Myasthenia Gravis should continue to be regarded as a serious disease, due to the devastating effect on quality of life for many people, and the unpredictability of the myasthenic crisis potentially occurring in all people living with MG, including those who are undiagnosed. The dismissing of mild symptoms results in many MG patients remaining undiagnosed. The possibility that individuals in this group go on to become victims of Sudden Adult Unexplained Death (SUD) is yet to be investigated, and there is a need for research in this area.

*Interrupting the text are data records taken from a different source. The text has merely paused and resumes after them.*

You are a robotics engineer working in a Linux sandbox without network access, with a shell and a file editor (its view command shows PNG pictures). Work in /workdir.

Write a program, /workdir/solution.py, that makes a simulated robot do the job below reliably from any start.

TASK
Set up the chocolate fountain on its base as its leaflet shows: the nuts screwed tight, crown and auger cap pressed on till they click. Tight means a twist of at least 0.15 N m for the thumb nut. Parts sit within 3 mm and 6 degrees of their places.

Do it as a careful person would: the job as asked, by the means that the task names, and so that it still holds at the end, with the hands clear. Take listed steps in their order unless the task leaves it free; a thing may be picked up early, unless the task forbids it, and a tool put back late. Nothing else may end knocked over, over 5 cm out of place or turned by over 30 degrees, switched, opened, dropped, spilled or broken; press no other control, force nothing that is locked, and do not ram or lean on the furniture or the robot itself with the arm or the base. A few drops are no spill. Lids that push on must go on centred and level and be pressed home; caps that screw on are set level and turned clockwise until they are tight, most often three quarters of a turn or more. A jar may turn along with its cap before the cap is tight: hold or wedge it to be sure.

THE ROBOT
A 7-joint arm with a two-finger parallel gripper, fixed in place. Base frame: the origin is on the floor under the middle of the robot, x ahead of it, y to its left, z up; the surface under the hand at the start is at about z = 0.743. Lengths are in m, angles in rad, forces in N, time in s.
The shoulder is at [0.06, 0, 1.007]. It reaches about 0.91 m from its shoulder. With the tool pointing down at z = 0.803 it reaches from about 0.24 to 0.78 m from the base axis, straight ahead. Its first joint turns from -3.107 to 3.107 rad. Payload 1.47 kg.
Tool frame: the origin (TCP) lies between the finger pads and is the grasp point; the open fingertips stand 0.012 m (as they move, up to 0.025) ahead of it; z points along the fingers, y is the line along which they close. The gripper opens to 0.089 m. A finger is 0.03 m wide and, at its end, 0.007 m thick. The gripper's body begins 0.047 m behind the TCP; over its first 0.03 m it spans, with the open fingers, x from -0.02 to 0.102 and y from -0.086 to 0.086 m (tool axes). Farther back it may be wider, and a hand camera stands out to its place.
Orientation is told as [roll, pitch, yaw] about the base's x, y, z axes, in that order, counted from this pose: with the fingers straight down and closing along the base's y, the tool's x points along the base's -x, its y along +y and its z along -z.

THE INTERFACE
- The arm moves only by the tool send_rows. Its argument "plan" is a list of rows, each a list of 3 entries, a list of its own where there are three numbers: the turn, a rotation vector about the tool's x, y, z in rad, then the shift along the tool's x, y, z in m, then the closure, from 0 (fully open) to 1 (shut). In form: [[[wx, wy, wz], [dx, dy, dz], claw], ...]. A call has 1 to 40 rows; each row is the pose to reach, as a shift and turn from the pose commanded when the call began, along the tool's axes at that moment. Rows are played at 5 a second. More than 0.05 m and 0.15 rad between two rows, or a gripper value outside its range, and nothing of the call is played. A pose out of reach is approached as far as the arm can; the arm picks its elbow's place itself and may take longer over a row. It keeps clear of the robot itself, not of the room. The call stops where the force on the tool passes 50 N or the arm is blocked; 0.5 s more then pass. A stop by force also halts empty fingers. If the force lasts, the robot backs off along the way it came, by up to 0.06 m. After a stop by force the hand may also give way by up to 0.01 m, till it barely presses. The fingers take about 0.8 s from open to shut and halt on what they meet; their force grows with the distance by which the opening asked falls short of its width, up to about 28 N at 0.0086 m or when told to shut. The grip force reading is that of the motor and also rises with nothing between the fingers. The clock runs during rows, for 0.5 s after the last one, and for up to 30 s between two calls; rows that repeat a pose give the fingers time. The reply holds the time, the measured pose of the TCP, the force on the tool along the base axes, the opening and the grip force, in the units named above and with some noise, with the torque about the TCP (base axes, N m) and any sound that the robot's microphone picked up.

Miscommunication also includes omitting ‘old knowledge,’ not listening to the patient’s lived experience, and failing to integrate relevant interdisciplinary knowledge. Good examples of these are The Mary Walker Effect, and combining patient lived experience with ocular anatomy and physiology knowledge to develop new MG-specific ocular motility clinical tests. A new test is presented for evaluating MG eye signs utilizing knowledge of the ‘Safety Factor,’ and is referred to as The SLOWLY Test (Significant Level Of Weakness, Loci in Y Axis).
Awareness of the historical misinterpretations, miscommunications, and misconceptions is crucial to preventing delay in diagnosis in MG patients, developing new clinical tests, rehabilitation interventions, and helping doctors and others understand the lived experience of MG patients.